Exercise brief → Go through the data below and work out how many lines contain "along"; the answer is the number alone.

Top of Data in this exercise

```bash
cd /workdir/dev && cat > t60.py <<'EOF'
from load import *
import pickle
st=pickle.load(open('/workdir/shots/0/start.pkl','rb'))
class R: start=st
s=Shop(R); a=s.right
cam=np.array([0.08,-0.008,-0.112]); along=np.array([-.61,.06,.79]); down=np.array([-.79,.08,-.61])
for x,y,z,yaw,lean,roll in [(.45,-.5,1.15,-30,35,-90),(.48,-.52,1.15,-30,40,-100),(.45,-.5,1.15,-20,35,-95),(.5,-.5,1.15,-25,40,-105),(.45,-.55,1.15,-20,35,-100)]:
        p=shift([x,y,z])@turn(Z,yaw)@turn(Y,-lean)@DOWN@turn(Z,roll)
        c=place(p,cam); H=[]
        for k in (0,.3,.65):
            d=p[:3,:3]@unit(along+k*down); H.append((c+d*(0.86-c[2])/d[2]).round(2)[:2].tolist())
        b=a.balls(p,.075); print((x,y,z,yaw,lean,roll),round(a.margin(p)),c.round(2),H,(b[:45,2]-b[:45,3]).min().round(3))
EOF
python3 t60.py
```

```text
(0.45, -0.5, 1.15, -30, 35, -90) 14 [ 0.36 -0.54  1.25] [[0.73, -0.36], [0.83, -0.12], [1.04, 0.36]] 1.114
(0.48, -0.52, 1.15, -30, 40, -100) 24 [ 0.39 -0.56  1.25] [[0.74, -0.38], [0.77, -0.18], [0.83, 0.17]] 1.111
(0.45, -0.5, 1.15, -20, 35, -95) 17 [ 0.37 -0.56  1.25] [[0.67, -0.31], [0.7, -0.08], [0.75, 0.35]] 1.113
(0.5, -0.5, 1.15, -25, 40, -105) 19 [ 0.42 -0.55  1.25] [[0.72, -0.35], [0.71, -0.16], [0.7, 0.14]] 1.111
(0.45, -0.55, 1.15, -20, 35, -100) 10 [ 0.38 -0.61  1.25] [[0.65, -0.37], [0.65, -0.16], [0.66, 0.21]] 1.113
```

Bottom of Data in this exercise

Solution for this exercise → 2